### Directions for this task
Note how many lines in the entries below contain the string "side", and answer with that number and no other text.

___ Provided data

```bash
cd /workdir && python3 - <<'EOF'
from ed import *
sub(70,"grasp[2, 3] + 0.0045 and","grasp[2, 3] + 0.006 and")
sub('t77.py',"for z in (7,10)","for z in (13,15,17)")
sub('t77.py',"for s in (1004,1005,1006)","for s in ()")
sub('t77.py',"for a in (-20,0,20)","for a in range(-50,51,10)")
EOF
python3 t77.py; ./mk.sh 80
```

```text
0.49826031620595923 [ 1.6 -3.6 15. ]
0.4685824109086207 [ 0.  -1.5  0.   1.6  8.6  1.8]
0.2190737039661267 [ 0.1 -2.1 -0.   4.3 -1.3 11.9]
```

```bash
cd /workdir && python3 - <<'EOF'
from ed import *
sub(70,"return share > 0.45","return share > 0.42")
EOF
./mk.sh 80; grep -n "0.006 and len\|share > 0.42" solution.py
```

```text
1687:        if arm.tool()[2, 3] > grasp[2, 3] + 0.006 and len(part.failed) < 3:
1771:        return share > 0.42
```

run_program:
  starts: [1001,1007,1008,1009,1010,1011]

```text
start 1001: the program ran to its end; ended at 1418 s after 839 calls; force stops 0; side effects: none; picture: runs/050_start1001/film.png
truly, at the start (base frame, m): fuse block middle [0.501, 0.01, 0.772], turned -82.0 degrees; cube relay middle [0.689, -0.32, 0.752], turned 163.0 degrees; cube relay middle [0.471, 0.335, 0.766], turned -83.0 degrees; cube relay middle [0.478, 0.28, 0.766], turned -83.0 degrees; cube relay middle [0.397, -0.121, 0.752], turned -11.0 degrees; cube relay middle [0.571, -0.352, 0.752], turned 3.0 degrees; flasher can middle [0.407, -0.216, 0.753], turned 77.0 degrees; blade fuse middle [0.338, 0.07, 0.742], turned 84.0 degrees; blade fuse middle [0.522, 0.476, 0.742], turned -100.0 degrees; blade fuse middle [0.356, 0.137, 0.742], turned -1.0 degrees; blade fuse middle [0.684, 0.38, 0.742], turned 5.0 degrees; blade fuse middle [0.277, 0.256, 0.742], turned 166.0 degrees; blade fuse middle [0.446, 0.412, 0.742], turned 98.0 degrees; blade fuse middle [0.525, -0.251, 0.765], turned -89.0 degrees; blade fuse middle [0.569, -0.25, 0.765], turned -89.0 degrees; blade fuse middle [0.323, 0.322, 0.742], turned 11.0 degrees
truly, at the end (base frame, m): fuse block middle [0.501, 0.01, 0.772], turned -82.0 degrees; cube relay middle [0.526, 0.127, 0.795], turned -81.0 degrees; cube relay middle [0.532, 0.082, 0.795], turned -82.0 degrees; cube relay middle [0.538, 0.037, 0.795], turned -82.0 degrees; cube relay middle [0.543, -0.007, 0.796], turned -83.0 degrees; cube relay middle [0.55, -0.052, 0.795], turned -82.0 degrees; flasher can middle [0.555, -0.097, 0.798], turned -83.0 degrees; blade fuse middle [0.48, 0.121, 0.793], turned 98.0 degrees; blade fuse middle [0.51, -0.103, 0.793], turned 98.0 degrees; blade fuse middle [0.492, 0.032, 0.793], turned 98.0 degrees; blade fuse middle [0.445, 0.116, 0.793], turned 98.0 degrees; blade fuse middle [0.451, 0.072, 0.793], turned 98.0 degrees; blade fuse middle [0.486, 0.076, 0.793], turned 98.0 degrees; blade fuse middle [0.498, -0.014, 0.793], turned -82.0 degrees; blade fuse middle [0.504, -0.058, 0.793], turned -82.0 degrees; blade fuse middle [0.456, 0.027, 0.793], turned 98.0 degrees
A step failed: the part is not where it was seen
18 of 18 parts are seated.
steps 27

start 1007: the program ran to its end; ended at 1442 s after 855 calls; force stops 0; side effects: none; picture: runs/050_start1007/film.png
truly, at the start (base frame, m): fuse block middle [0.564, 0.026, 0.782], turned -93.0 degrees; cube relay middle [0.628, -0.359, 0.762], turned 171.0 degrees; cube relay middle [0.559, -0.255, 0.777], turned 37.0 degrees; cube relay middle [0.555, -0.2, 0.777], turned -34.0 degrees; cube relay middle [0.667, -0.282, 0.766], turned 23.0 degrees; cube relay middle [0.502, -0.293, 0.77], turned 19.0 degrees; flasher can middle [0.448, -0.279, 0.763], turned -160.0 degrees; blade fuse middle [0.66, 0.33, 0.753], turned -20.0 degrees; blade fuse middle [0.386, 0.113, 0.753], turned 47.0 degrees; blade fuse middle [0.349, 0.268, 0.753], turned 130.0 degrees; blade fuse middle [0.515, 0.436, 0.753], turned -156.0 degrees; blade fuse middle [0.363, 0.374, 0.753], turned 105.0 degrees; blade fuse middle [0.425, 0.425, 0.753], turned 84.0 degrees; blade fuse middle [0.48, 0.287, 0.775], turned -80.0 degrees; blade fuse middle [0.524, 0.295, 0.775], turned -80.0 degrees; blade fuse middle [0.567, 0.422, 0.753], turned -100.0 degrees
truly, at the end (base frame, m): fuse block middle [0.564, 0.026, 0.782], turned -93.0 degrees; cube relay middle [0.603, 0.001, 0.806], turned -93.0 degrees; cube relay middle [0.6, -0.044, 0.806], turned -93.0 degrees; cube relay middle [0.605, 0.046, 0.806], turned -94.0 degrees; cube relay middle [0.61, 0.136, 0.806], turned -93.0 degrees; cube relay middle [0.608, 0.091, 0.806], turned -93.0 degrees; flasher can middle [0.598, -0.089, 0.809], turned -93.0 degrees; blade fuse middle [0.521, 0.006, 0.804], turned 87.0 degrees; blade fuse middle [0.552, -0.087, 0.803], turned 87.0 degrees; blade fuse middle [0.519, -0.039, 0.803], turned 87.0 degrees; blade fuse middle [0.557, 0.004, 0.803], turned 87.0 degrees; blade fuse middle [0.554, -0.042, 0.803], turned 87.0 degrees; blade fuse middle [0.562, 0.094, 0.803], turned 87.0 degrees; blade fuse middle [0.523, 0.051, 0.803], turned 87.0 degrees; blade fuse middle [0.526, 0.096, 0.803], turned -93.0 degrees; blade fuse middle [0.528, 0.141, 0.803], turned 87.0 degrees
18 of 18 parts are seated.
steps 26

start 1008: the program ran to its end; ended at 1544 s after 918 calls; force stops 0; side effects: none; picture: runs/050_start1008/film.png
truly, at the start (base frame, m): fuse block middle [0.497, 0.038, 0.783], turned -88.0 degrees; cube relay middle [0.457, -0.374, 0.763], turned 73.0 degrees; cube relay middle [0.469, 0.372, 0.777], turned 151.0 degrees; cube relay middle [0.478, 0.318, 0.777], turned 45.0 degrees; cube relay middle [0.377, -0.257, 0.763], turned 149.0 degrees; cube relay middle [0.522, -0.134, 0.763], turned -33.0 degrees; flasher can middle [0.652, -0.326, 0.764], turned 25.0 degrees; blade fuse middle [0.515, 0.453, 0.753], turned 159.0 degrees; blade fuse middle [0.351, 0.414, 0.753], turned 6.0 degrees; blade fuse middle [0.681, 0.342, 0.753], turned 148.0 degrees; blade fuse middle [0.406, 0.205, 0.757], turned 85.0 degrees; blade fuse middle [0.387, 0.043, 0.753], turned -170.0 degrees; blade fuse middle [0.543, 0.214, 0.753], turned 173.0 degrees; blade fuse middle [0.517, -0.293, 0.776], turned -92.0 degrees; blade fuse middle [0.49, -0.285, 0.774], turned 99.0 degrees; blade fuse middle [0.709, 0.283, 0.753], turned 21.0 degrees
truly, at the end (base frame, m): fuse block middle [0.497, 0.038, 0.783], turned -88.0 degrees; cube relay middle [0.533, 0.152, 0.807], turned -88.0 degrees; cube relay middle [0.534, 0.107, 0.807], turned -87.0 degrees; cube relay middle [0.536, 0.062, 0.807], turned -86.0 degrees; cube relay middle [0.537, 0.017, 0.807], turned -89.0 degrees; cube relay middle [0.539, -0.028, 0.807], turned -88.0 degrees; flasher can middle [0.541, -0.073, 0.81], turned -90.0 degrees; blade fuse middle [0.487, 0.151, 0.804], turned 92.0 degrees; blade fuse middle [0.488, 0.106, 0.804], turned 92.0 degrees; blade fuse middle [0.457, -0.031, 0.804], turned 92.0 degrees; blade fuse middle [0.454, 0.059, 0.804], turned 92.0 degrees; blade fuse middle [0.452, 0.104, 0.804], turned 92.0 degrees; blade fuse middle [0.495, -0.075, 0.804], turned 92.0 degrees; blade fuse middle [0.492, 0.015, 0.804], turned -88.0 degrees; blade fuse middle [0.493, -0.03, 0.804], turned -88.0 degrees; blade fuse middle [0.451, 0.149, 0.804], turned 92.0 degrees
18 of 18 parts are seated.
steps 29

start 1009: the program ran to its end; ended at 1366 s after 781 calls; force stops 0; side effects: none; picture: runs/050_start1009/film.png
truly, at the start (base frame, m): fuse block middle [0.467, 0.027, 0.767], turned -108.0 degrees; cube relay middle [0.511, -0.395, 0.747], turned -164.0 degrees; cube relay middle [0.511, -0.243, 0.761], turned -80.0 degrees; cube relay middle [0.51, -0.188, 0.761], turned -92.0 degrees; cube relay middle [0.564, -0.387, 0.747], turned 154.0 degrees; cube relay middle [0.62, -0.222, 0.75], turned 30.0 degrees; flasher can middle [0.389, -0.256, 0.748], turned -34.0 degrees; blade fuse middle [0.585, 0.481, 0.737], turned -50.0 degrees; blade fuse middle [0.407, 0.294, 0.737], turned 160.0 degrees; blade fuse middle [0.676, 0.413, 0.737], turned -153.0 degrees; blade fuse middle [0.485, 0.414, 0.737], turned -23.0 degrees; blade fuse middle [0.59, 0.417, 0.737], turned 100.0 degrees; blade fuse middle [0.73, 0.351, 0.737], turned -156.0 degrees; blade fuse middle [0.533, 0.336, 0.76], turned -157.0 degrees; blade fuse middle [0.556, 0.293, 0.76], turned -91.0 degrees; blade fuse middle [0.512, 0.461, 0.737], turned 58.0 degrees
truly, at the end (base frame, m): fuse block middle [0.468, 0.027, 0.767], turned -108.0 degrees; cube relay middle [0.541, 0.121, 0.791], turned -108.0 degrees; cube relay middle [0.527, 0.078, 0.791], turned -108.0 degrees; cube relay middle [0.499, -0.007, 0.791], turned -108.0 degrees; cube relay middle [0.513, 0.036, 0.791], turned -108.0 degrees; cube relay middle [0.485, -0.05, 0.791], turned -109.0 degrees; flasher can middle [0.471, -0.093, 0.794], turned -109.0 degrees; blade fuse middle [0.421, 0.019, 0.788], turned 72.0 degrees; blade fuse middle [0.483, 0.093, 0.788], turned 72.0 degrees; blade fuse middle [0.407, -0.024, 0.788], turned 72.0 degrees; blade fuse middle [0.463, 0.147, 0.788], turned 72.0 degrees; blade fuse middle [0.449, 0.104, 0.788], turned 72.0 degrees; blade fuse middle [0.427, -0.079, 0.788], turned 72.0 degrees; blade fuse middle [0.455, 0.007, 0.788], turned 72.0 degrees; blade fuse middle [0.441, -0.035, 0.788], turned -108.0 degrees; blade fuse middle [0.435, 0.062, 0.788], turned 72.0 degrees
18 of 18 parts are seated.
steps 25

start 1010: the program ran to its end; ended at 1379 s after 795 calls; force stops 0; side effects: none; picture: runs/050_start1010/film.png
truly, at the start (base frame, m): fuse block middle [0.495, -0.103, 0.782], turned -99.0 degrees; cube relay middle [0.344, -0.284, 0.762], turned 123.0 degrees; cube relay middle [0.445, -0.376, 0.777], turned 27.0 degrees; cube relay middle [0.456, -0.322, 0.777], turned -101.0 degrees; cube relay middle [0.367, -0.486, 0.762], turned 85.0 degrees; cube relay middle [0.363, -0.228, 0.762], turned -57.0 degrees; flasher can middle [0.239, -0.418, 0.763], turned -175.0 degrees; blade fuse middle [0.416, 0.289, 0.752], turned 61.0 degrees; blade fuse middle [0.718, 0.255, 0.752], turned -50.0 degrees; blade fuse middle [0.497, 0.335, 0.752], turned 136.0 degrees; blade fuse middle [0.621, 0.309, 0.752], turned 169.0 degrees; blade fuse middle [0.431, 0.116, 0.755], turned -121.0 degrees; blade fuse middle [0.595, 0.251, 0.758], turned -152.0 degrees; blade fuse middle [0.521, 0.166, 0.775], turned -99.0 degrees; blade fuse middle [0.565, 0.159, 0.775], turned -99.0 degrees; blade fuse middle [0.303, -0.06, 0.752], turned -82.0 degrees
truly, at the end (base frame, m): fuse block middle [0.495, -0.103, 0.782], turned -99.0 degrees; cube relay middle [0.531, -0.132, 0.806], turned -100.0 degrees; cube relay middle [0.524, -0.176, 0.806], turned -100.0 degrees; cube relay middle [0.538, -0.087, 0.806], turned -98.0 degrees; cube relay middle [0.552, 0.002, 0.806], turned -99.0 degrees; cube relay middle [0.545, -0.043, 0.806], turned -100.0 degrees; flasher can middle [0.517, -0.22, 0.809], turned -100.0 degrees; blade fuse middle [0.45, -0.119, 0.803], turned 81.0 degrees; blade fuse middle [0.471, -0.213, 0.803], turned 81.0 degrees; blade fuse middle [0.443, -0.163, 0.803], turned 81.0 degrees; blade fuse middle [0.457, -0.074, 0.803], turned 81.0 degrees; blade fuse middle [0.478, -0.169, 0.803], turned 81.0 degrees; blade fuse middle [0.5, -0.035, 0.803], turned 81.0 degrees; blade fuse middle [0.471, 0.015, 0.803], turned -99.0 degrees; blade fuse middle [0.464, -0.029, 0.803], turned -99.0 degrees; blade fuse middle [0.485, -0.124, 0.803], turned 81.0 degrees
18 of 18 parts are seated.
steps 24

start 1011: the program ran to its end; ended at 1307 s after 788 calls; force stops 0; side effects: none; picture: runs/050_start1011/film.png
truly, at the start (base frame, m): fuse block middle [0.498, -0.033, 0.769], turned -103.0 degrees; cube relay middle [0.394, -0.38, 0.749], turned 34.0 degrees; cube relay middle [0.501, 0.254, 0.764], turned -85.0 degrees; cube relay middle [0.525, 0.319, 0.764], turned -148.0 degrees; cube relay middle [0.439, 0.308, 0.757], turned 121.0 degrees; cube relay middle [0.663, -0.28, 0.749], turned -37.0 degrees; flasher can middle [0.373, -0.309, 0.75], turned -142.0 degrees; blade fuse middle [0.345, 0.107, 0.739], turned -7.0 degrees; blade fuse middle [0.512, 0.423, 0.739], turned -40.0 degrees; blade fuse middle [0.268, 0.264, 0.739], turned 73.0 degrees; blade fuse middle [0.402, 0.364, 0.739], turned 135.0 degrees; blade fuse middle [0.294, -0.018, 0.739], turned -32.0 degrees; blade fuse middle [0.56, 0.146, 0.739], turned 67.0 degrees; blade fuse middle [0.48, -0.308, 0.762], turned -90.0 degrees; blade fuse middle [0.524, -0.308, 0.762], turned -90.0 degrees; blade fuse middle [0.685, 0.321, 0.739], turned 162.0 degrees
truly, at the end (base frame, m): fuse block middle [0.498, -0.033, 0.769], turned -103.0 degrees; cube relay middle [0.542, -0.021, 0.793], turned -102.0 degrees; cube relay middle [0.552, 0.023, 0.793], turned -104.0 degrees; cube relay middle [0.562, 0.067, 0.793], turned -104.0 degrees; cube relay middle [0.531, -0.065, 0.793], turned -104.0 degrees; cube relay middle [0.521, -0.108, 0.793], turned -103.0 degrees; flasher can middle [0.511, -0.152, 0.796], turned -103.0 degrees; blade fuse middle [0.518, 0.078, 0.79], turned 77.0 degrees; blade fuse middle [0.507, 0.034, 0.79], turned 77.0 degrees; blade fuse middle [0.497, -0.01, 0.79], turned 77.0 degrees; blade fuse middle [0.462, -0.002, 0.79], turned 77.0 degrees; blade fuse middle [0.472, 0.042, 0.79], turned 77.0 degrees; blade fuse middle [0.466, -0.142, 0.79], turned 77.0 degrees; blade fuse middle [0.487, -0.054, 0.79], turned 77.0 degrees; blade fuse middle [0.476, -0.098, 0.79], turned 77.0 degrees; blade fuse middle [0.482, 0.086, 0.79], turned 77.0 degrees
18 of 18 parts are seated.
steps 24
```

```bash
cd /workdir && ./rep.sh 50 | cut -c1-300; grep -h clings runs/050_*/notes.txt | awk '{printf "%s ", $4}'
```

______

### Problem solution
6